Salah satu pedagang kembang musiman di Bumiayu sedang melayani pembeli. (FT: Zaenal Muttaqin)

PanturaNews (Bumiayu) - Menjelang datangnya bulan puasa Ramadhan,  rupanya memberikan berkah pada pedagang kembang musiman. Tradisi nyekar, atau ziarah ke makam leluhur yang biasa dilakukan menjelang puasa itu,  membuat permintaan kembang dan perlengkapan ziarah meningkat.

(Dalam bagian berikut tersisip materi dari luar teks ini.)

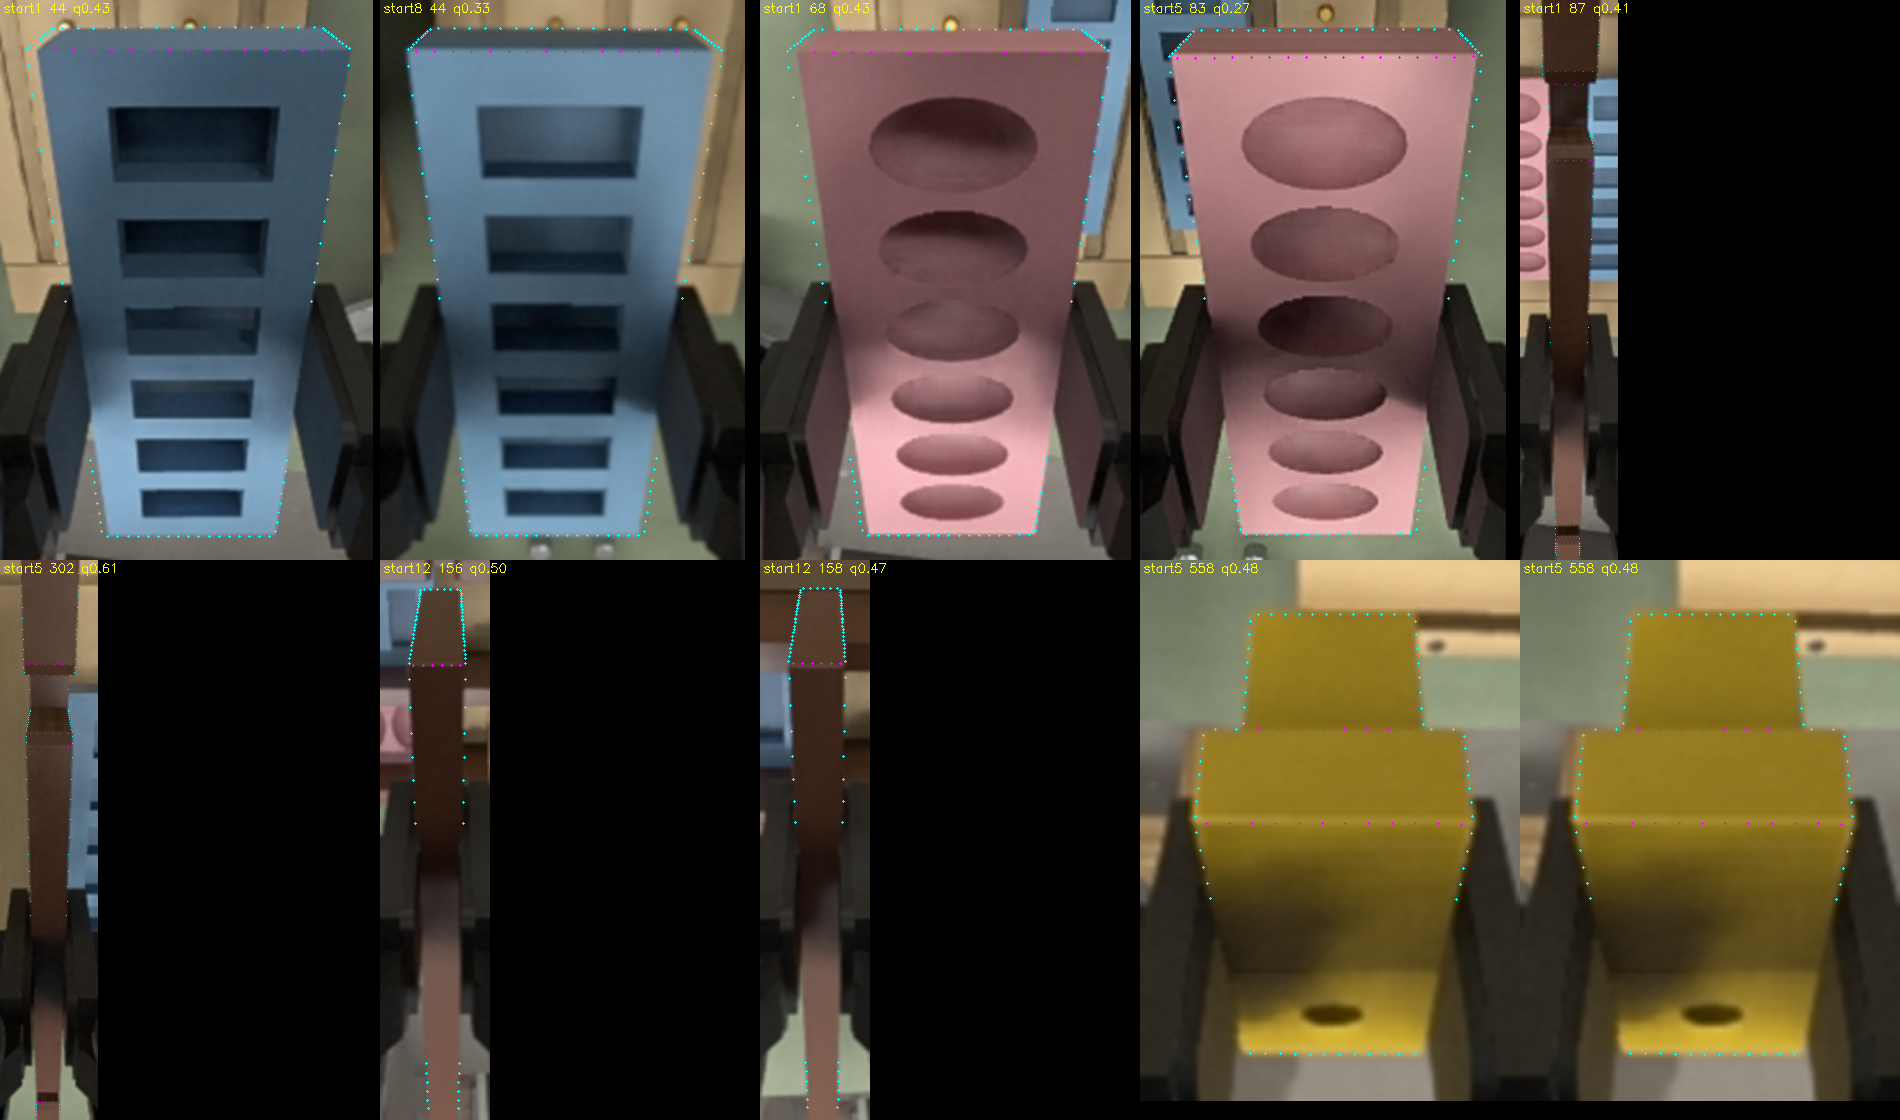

Hal itu diakui oleh salah satu pedagang kembang musiman di Kecamatan Bumiayu, Brebes, Jawa Tengah, Duryati (33) yang menjajakan dagangannya di pinggiran jalan Diponegoro Kota Kecamtan Bumiayu. "Lumayan dapat tambah penghasilan kalau menjelang bulan puasa ini dengan berjualan kembang," katanya saat disambangi PanturaNews, Selasa 10 Agustus 2010 siang.

Menurutnya, dirinya dan juga puluhan ibu-ibu lainnya biasa berjualan kembang dan keperluan untuk nyekar tiap kali menjelang puasa dan lebaran, di sekitar pasar Kecamatan Bumiayu. Keuntungan yang diperolehnya juga lumayan, dengan modal sekitar Rp 50 ribuan, bisa mendapat keuntungan kotor sekitar Rp 200 ribu hingga Rp 300 ribu. "Ya lumayan bisa dapat tambahan penghasilan," ujar wanita yang tinggal di Dukuh Kalibata, Desa Jatisawit, Bumiayu ini.

Kembang yang dijualnya merupakan keperluan untuk tradisi nyekar, seperti kembang kanthil, kenanga, melati, mawar, semboja dan daun pandan. Selain itu juga menyediakan perlengkapan sesaji, seperti kemenyan dan lainnya. Semuan dagangan cukup digelar pada sebuah tampah dari bambu dan dijajakan di trotoar jalan raya. Pembelinya biasanya orang dari desa-desa di sekitar Bumiayu.

Duryati mengatakan, kembang perlengkapan nyekar itu biasanya dijual dengan cara dibungkus daun pisang, dengan harga Rp 2000 perbungkusnya. "Sekarang pembelinya tidak sebanyak dulu, sehingga harganya juga cukup murah cuma dua ribu rupiyah," katanya.

Pembeli kembang umum orang-orang tua dan sedikit dari kalangan muda. "Kebanyakan yang masih melakukan tradisi nyekar orang tua, sehingga pembelinya juga kebanyakan orang tua. Kalau anak muda biasanya mengaku disuruh oleh orang tuanya," jelas Duryati.